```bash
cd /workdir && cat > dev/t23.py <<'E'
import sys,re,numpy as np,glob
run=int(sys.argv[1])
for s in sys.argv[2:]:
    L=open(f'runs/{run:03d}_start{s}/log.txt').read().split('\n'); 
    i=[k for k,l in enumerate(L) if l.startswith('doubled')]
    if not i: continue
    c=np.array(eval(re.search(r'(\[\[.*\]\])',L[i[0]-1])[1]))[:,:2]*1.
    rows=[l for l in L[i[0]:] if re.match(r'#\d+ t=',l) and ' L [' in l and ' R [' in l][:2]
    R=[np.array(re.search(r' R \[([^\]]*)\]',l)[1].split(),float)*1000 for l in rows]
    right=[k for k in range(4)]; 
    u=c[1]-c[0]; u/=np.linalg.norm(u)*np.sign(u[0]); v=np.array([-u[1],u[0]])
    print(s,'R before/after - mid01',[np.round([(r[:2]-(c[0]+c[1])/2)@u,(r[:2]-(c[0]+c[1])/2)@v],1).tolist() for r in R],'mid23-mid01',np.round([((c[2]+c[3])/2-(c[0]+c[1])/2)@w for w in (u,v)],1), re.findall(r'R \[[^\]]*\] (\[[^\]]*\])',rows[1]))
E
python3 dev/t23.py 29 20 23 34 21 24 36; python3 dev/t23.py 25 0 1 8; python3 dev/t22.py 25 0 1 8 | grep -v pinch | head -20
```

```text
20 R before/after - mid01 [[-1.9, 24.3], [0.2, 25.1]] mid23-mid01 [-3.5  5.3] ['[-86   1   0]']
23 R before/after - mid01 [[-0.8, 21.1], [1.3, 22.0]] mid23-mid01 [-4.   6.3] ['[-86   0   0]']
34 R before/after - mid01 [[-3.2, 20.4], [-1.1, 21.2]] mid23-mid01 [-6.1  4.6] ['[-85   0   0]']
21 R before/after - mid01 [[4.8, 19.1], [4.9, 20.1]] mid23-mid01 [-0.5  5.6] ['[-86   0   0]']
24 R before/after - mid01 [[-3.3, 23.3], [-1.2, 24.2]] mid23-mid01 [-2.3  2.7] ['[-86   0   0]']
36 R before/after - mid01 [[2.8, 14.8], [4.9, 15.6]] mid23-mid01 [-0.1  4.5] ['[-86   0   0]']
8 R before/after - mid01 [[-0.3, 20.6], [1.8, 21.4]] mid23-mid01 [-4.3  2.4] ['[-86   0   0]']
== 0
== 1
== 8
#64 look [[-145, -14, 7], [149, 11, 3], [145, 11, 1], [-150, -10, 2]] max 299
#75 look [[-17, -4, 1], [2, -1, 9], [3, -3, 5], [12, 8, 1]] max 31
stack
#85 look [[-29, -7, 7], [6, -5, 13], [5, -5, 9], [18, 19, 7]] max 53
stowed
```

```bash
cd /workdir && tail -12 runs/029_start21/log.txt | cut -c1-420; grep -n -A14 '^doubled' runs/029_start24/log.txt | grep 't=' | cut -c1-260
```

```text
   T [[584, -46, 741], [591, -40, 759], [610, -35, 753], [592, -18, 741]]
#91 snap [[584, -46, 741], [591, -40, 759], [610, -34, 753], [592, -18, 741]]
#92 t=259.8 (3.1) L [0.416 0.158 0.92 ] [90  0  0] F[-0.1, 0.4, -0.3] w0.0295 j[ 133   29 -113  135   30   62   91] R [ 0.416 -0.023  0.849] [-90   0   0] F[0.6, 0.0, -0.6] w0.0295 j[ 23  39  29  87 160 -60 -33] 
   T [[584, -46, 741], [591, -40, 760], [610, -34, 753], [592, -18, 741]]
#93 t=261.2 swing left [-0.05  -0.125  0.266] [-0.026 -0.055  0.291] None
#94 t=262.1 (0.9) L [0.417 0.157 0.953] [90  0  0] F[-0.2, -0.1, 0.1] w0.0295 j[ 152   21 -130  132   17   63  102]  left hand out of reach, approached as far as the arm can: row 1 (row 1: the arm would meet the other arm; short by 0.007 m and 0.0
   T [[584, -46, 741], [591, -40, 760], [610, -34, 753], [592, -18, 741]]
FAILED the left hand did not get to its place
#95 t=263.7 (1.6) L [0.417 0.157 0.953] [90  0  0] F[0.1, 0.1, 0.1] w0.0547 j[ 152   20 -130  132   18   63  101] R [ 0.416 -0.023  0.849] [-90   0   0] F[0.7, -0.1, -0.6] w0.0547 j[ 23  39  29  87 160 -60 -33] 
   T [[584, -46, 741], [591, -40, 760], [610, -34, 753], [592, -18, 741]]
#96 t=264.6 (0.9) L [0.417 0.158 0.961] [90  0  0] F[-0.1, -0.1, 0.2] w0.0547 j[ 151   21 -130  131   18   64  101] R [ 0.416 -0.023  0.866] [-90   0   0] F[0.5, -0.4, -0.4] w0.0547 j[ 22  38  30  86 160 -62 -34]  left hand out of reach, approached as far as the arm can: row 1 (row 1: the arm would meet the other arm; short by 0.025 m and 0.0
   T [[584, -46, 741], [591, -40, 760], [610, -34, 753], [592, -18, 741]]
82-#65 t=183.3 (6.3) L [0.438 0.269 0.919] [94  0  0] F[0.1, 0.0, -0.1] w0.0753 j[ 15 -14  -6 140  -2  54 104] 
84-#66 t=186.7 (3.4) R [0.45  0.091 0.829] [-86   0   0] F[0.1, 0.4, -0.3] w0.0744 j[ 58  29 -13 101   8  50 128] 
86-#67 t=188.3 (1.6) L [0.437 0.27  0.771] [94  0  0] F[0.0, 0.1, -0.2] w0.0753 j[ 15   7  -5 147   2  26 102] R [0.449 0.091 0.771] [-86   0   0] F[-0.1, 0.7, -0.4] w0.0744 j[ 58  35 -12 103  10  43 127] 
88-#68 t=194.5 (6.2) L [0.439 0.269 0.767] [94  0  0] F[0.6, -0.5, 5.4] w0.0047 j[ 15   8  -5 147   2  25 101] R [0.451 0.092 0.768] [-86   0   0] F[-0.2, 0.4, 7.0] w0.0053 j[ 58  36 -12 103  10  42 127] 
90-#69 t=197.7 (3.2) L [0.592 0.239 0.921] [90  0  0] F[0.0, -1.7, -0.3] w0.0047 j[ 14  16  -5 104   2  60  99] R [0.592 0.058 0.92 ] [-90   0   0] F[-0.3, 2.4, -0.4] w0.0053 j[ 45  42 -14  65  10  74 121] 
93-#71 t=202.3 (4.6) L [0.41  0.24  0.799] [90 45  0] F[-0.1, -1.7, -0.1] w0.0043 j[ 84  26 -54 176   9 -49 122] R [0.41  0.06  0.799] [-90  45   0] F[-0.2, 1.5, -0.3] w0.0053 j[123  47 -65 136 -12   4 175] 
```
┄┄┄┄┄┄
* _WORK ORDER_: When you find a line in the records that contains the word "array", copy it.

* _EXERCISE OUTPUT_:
    c=np.array(eval(re.search(r'(\[\[.*\]\])',L[i[0]-1])[1]))[:,:2]*1.
    R=[np.array(re.search(r' R \[([^\]]*)\]',l)[1].split(),float)*1000 for l in rows]
    u=c[1]-c[0]; u/=np.linalg.norm(u)*np.sign(u[0]); v=np.array([-u[1],u[0]])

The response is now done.